Начался затяжной период так называемой «странной войны»: на фронтах было тихо, а внутри Франции свирепствовал полицейский террор.
Роллан замкнулся в горестном молчании. Поведение тех французских литераторов, которые заняли в это время официозную, «конформистскую» позицию, было ему отвратительно. Он писал Стефану Цвейгу 18 декабря 1939 года:
«Не ждите от меня статей! Мне не разрешили бы напечатать (или написать — даже обращаясь к друзьям) больше, чем половину правды или одну ее треть. Половина или треть правды — это ложь, которая может быть выгодна в военных условиях. Нет, эта пища — не для меня. Мне надо либо все сказать, либо ничего.
Нужно уничтожить Гитлера и гитлеризм — в этом мы с вами согласны и будем полностью согласны — до конца. Мы были антигитлеровцами первого часа и останемся ими де последнего часа.
Но о многом другом у нас тоже есть что сказать. А это нам не дозволено. Даже в Швейцарии и в нейтральных странах в ходу лишь очень куцая правда. «Cedat armis veritas!»[16]. А между тем
Я утешаю себя тем, что пишу Воспоминания молодости. Описал уже годы пребывания в Нормальной Школе и Риме, дошел до лет супружества, между 1892–1901 гг., — в это время я был молодым Жан-Кристофом, непримиримым, несправедливым, бунтующим, толкался и ошибался то справа, то слева.
Эта война, помимо всего прочего, разорительна для нас, писателей. Наши ресурсы совершенно истощены, а расходы возросли. Одни лишь видные «конформисты», вроде Дюамеля, Жироду, Жюля Ромена, отлично приспособились. Лекция Жюля Ромена в Женеве — образец того, чего я никогда не сделаю. У этих господ часы всегда идут в соответствии с большими часами Информационного центра»*.
…Знакомые, приезжавшие к Роллану еще до войны, сразу же обращали внимание, что против его дома стоит двухэтажное здание казенного вида, с трехцветным знаменем над дверью и вывеской «Французская жандармерия». Извилистая улочка с пышным названием Гранд Рю де Сент-Этьен в этом месте особенно узка. Кто-то из гостей Роллана шутки ради измерил ширину мостовой — шесть шагов! Но в довоенное время такое близкое соседство жандармерии не мешало ни ему самому, ни приезжавшим к нему друзьям.
С первых же дней войны за домом Роллана было установлено наблюдение. Из окон жандармерии отчетливо просматривались и калитка, и терраса, и окна роллановского особнячка.

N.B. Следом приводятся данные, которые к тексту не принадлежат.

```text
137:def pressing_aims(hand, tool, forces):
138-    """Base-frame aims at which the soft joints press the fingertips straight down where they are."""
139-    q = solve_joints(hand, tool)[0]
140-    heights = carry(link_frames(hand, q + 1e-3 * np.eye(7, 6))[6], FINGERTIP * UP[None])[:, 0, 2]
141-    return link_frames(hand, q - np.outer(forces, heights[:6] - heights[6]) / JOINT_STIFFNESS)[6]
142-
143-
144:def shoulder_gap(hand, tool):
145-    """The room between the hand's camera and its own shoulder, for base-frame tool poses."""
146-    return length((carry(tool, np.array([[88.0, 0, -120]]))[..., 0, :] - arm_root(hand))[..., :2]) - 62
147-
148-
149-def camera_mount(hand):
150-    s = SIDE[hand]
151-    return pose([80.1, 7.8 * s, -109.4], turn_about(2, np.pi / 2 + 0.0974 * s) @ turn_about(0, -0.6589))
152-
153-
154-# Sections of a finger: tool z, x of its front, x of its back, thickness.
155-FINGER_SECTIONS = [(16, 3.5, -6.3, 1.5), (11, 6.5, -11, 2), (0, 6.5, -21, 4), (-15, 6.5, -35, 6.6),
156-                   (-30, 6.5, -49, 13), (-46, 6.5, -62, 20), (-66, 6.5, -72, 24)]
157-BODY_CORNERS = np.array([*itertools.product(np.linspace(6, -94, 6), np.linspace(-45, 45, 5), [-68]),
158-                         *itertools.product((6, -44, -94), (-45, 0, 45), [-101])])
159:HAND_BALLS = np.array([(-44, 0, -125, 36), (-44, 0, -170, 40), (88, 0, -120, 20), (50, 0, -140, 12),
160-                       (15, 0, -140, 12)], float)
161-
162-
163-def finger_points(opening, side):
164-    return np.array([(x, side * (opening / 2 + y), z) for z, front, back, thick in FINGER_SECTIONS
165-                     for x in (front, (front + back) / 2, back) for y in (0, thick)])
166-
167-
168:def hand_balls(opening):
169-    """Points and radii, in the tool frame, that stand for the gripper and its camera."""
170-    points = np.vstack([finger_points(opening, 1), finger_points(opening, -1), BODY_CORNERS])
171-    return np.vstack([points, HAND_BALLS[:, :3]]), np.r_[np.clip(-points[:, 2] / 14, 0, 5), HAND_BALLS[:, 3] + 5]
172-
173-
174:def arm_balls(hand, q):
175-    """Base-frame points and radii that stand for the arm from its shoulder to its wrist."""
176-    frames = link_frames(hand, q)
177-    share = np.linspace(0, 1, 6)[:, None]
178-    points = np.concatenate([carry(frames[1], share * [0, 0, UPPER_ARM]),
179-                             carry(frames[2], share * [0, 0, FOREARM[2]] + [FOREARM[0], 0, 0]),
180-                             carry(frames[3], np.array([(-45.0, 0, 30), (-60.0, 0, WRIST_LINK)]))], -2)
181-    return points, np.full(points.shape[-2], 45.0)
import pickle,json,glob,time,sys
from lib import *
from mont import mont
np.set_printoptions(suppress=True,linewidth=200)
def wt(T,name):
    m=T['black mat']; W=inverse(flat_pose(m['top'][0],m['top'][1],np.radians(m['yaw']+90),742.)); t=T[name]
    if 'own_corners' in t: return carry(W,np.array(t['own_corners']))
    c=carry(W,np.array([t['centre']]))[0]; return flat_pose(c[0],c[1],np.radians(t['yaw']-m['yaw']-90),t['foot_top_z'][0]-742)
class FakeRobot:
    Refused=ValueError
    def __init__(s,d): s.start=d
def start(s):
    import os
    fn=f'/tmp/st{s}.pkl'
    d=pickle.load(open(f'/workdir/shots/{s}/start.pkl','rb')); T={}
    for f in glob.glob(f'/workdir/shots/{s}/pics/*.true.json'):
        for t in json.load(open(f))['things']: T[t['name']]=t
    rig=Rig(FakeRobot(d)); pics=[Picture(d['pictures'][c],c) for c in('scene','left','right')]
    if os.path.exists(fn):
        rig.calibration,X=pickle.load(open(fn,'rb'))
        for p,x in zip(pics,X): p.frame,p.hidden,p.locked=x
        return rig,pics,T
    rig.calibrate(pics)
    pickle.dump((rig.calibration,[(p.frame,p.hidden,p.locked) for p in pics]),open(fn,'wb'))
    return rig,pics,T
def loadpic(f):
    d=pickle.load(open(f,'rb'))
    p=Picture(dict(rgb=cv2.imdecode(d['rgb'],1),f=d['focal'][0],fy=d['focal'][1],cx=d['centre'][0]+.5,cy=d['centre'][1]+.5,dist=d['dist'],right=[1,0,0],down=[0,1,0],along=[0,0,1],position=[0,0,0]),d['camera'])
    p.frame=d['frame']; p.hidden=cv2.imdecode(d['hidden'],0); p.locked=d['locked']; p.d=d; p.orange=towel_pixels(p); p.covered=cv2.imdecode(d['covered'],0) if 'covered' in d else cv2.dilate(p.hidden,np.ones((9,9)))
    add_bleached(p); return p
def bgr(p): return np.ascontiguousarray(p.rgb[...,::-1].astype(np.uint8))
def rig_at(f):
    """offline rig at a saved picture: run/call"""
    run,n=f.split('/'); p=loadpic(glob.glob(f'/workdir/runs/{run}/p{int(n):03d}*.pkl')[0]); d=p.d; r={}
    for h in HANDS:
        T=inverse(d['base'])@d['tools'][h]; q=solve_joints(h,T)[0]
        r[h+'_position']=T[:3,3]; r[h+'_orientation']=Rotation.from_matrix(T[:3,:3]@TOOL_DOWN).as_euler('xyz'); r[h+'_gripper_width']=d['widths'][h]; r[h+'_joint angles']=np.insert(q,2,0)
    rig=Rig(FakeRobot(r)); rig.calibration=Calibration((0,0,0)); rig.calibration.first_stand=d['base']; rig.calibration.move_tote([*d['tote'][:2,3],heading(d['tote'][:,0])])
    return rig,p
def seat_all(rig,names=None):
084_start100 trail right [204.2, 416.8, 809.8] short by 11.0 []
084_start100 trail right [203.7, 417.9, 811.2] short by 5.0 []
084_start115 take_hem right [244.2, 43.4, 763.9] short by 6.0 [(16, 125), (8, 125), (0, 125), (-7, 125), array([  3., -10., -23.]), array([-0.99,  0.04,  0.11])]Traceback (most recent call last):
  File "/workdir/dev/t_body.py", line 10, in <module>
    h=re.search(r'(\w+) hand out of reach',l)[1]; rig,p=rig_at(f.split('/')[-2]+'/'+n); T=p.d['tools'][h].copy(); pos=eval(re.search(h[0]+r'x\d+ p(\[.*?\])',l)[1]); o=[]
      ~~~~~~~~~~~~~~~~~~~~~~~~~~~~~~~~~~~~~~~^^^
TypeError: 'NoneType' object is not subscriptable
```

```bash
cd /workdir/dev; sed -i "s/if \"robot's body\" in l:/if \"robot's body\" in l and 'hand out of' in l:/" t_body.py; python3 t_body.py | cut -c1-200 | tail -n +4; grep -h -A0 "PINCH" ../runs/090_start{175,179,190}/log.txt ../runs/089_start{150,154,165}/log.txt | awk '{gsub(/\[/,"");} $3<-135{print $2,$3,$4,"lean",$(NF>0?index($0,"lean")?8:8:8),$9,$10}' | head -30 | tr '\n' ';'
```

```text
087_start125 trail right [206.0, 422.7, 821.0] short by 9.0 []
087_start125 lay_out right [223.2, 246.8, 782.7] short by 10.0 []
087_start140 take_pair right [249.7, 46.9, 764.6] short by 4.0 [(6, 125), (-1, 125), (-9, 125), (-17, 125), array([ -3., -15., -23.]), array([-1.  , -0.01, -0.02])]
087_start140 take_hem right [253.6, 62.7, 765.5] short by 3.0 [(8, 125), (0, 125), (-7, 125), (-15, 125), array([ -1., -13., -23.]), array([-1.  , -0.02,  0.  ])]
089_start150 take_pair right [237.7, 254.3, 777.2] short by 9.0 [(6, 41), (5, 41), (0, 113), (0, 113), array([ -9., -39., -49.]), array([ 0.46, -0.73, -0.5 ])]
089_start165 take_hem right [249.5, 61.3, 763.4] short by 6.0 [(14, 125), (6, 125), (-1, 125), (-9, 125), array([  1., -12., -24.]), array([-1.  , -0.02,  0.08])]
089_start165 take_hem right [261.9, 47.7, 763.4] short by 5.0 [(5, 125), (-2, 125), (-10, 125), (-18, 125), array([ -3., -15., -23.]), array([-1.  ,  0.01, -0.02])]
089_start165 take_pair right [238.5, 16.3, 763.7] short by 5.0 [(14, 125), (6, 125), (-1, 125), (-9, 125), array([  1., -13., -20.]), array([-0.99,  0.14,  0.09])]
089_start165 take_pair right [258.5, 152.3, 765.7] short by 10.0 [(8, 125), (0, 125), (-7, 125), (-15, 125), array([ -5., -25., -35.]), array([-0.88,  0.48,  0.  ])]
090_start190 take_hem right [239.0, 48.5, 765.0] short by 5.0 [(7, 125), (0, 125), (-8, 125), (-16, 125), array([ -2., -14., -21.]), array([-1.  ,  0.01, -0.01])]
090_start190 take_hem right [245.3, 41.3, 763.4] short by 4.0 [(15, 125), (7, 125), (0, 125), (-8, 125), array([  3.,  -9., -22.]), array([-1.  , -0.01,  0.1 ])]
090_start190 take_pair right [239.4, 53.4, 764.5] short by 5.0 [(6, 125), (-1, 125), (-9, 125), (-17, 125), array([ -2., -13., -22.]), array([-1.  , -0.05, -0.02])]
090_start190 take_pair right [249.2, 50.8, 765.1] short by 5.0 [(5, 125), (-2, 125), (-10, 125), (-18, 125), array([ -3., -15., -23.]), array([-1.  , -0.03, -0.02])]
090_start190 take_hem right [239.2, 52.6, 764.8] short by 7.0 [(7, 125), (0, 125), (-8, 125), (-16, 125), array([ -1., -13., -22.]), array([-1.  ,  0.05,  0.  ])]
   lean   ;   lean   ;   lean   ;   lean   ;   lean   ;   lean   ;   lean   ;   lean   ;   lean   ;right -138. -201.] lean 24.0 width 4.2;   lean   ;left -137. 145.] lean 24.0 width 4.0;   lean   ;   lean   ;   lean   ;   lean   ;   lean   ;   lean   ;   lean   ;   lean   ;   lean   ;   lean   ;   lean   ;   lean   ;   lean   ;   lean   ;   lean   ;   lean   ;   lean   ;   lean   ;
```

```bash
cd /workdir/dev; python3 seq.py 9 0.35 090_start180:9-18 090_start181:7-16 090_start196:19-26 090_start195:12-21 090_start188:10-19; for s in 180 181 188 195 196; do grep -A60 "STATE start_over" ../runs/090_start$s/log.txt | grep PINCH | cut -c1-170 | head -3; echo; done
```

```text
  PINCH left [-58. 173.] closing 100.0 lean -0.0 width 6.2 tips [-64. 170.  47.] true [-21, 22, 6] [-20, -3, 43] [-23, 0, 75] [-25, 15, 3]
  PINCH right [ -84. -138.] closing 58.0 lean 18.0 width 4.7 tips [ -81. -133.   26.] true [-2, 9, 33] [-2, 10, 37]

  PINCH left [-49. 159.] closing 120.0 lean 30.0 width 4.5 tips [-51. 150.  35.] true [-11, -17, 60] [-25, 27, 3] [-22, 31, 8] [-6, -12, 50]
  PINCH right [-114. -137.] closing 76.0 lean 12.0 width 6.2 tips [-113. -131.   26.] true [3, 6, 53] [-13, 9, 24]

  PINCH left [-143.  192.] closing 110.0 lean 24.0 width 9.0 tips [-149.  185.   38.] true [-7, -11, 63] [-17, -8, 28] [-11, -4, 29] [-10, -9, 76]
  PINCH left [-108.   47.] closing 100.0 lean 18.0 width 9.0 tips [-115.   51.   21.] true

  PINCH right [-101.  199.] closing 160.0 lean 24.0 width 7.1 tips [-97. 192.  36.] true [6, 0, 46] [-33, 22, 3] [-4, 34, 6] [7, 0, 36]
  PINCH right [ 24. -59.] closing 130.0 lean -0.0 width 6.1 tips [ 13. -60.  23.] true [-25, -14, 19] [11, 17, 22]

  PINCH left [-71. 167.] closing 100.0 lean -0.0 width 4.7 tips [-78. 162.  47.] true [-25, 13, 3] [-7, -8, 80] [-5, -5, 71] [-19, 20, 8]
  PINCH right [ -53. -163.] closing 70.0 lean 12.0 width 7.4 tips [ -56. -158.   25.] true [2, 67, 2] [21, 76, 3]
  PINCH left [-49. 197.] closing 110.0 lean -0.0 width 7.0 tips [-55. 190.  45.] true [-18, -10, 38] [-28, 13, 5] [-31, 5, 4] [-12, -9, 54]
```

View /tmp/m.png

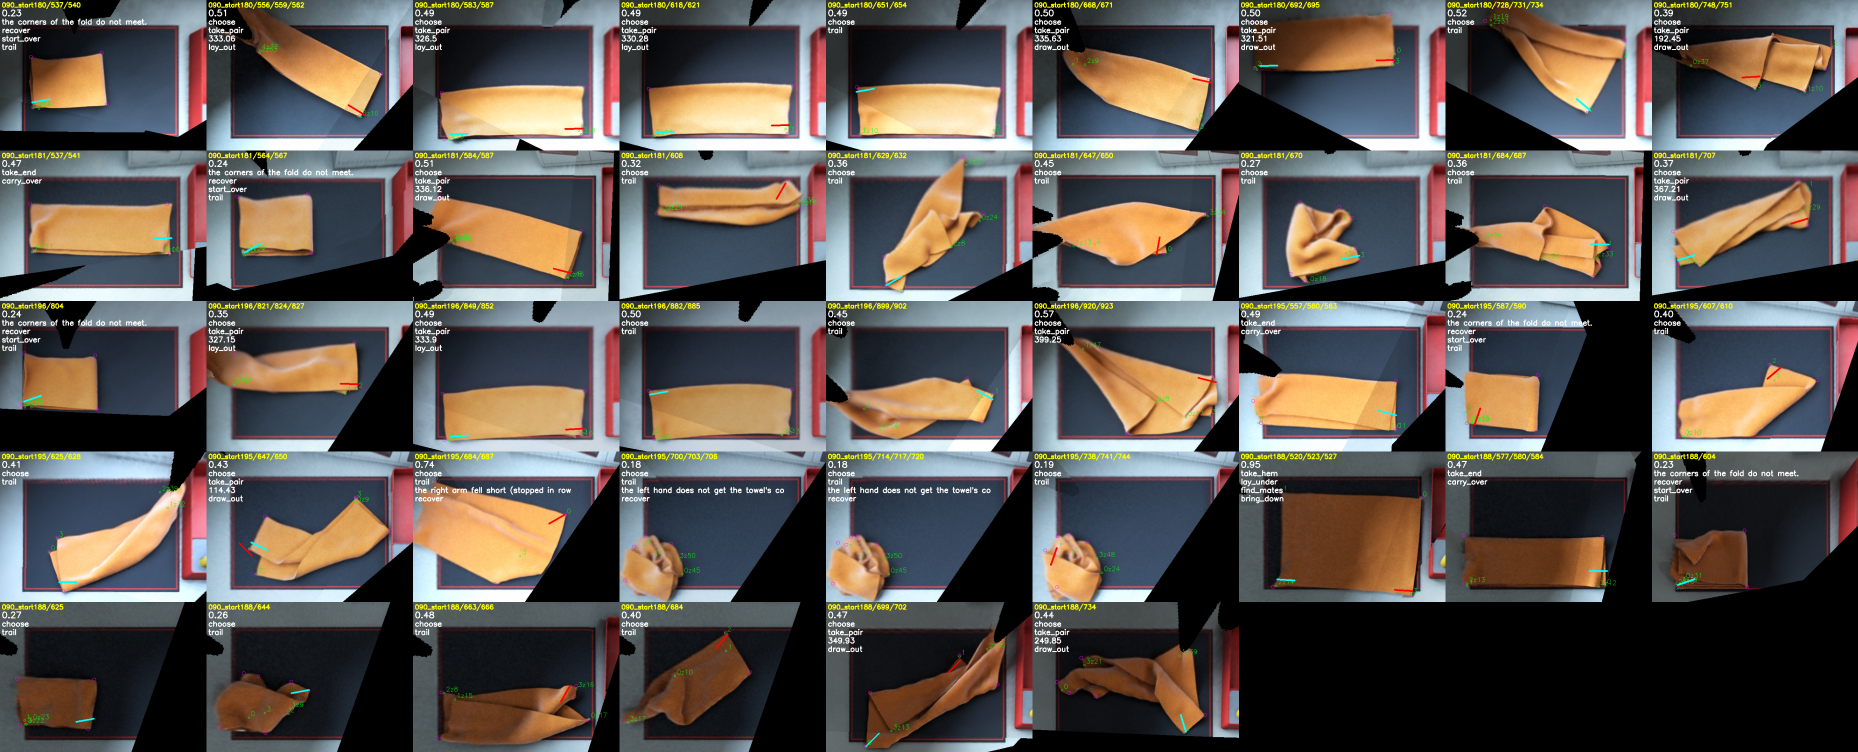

В течение всех лет войны писателю предстояло жить в шести шагах от неусыпно надзирающих «блюстителей порядка». В глазах полиции Да-ладье, а тем более впоследствии полиции Петена Роллан был (как вспоминала потом его жена) «очень опасным человеком». Посетителей, выходивших от него, иной раз останавливали жандармы и спрашивали у них документы. Письма, которые он отправлял и получал, доставлялись с задержками: они, как и следовало ожидать, подвергались цензуре. Всякая возможность контакта с друзьями была почти что сведена к нулю. Роллану, разумеется, было известно, что коммунисты — включая и его близких знакомых — подвергаются преследованиям, но он очень слабо представлял себе, какова сейчас их позиция и тактика. «Ничего теперь не знаю о тех, на кого надет намордник, — с горечью писал он Мазерелю 26 января 1940 года. — Должен сознаться, что я их не понимаю. Дожидаюсь возможности услышать их голос, чтобы иметь суждение о них»*.